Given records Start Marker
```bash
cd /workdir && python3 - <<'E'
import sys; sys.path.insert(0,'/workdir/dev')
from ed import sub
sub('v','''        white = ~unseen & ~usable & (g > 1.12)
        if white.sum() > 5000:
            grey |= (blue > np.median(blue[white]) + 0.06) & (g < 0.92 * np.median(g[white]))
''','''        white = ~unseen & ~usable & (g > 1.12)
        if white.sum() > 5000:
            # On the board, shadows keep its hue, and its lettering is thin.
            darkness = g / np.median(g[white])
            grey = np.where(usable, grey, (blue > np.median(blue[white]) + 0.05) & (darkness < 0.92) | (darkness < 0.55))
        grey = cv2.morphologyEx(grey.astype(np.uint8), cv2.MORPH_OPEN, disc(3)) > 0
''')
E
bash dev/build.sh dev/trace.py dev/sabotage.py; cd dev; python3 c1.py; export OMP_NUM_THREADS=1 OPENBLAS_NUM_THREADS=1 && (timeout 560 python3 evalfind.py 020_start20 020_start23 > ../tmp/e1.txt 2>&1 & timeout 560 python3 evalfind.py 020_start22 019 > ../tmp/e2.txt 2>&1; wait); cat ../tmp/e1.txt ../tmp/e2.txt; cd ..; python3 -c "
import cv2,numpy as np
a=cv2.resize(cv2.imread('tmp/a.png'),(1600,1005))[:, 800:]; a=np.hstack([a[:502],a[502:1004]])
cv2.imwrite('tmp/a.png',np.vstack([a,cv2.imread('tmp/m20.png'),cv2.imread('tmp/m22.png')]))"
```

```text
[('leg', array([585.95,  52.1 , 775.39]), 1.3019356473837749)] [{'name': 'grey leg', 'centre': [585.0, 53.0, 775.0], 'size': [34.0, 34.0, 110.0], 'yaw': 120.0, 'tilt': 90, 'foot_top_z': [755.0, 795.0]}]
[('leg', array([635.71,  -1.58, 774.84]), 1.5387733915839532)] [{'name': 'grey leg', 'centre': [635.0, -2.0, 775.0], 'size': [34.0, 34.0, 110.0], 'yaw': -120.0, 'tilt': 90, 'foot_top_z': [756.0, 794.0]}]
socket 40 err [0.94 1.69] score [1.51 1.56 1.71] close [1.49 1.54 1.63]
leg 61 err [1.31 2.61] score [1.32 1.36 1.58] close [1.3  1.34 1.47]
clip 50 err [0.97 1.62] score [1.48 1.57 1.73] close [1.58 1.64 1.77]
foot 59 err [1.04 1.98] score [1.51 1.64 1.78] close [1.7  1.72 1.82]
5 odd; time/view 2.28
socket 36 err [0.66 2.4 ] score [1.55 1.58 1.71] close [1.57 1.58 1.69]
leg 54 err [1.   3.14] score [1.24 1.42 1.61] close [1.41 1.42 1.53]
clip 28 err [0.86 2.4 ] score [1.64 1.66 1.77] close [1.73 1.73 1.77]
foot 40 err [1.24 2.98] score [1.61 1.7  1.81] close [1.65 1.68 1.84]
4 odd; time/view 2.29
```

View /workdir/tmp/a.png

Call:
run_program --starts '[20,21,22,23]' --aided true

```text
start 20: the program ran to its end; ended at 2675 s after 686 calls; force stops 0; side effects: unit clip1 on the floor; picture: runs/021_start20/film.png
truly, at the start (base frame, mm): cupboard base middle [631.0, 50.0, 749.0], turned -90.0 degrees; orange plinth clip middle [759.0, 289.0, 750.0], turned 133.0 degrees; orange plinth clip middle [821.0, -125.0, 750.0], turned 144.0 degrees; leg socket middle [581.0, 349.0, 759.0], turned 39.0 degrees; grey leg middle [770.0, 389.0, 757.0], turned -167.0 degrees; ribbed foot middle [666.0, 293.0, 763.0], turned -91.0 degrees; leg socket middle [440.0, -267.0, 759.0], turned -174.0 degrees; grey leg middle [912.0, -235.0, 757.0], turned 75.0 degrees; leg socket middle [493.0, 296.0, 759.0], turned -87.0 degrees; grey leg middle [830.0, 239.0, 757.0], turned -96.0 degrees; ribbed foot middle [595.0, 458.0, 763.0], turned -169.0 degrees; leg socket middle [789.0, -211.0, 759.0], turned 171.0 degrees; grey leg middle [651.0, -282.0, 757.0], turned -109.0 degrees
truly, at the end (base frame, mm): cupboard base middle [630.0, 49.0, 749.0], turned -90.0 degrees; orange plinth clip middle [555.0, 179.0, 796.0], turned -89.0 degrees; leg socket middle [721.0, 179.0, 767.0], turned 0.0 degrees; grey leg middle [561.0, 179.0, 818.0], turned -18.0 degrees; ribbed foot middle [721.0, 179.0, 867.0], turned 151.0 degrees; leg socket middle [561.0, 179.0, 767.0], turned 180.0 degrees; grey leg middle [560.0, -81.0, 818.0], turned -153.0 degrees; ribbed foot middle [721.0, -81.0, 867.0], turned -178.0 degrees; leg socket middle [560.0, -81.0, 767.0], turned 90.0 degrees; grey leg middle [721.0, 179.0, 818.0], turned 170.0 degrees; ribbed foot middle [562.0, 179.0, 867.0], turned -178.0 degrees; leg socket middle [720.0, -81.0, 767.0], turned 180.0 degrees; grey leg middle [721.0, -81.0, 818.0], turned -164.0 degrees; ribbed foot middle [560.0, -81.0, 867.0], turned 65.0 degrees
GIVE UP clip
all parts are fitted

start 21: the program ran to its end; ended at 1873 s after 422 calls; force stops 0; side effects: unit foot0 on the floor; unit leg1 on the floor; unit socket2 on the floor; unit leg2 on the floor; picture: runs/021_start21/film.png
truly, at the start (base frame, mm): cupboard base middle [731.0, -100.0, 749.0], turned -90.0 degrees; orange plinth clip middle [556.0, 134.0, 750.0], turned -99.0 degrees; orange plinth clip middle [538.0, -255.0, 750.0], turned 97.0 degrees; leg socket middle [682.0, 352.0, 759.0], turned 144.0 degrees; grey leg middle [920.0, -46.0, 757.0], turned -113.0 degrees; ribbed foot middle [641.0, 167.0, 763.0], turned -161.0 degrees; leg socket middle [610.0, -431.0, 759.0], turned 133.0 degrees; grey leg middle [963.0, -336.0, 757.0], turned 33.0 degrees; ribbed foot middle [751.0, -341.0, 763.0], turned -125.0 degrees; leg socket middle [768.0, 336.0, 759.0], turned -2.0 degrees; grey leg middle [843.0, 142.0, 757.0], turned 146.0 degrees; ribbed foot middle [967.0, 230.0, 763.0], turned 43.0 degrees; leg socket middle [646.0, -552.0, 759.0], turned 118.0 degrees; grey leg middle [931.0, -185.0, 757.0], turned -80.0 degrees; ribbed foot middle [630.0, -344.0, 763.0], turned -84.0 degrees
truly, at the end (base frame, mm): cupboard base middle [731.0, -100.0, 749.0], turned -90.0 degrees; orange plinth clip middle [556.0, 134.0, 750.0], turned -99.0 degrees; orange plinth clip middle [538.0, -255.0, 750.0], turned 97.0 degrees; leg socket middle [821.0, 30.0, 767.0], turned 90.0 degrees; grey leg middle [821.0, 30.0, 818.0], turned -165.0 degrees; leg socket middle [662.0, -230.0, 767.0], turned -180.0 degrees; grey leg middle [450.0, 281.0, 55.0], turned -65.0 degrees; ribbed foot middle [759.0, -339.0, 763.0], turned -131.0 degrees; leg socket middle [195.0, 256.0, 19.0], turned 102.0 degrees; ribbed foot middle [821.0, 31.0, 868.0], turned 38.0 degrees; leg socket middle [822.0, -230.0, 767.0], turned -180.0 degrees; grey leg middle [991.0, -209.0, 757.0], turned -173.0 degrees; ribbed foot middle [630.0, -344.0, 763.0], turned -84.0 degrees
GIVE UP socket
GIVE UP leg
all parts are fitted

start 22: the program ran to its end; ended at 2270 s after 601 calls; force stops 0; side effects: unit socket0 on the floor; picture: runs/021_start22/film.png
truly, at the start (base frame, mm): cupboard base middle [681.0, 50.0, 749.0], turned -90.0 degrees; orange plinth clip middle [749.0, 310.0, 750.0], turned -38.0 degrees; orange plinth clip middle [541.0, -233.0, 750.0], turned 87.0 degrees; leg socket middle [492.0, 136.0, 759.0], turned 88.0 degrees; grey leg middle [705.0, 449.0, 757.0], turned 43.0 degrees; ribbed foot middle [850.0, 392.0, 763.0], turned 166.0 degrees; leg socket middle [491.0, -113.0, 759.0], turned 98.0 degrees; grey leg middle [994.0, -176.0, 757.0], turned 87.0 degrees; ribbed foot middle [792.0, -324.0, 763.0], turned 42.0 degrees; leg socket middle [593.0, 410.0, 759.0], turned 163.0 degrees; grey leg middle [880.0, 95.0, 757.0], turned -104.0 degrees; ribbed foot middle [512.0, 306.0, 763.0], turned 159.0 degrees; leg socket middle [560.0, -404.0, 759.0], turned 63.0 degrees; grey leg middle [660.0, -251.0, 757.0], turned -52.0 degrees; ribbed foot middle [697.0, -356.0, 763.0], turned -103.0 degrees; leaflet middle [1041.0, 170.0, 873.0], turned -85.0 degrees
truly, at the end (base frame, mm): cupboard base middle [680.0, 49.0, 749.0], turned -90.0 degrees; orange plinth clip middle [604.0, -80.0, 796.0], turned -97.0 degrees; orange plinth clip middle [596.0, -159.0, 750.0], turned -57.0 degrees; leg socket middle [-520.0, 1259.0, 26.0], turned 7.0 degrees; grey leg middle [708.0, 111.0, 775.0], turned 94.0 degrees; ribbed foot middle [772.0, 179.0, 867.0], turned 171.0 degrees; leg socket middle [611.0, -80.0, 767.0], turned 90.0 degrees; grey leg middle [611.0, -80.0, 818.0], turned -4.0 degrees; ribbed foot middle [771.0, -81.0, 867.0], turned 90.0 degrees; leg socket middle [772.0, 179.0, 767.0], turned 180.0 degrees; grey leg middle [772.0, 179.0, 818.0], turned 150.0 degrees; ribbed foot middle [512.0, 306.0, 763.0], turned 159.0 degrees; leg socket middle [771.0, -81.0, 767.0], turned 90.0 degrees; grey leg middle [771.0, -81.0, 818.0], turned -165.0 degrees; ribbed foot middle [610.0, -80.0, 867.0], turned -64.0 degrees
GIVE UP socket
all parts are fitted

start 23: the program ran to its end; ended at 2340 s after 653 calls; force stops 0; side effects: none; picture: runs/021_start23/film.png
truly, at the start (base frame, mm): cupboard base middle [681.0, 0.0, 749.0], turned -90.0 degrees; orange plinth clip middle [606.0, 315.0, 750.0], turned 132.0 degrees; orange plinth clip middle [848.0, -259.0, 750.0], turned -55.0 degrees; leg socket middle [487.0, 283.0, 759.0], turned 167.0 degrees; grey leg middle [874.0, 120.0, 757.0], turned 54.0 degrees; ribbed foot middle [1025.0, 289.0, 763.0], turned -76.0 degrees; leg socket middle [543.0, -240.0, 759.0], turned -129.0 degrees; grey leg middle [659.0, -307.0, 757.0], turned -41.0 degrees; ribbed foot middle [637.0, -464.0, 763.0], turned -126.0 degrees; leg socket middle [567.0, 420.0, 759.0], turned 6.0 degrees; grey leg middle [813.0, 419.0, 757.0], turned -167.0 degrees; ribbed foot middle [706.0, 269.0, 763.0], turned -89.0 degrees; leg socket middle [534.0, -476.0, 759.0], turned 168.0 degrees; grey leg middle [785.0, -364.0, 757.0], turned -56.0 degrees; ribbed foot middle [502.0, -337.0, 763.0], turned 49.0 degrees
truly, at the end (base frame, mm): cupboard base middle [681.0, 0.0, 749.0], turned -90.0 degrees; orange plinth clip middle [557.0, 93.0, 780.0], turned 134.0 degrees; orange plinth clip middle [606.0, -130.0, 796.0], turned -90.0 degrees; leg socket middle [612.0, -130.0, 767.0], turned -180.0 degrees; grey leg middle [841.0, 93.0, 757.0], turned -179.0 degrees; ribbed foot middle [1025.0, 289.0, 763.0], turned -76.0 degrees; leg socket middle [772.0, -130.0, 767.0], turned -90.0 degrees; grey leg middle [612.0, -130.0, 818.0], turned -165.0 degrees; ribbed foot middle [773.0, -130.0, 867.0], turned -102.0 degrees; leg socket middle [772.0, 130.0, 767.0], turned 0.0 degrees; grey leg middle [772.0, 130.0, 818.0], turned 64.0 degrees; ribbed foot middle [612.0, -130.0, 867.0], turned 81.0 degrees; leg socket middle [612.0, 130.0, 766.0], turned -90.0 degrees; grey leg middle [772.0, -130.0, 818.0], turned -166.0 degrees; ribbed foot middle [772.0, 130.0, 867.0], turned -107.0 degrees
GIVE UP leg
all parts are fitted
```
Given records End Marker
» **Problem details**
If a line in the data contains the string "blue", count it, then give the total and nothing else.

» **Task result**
2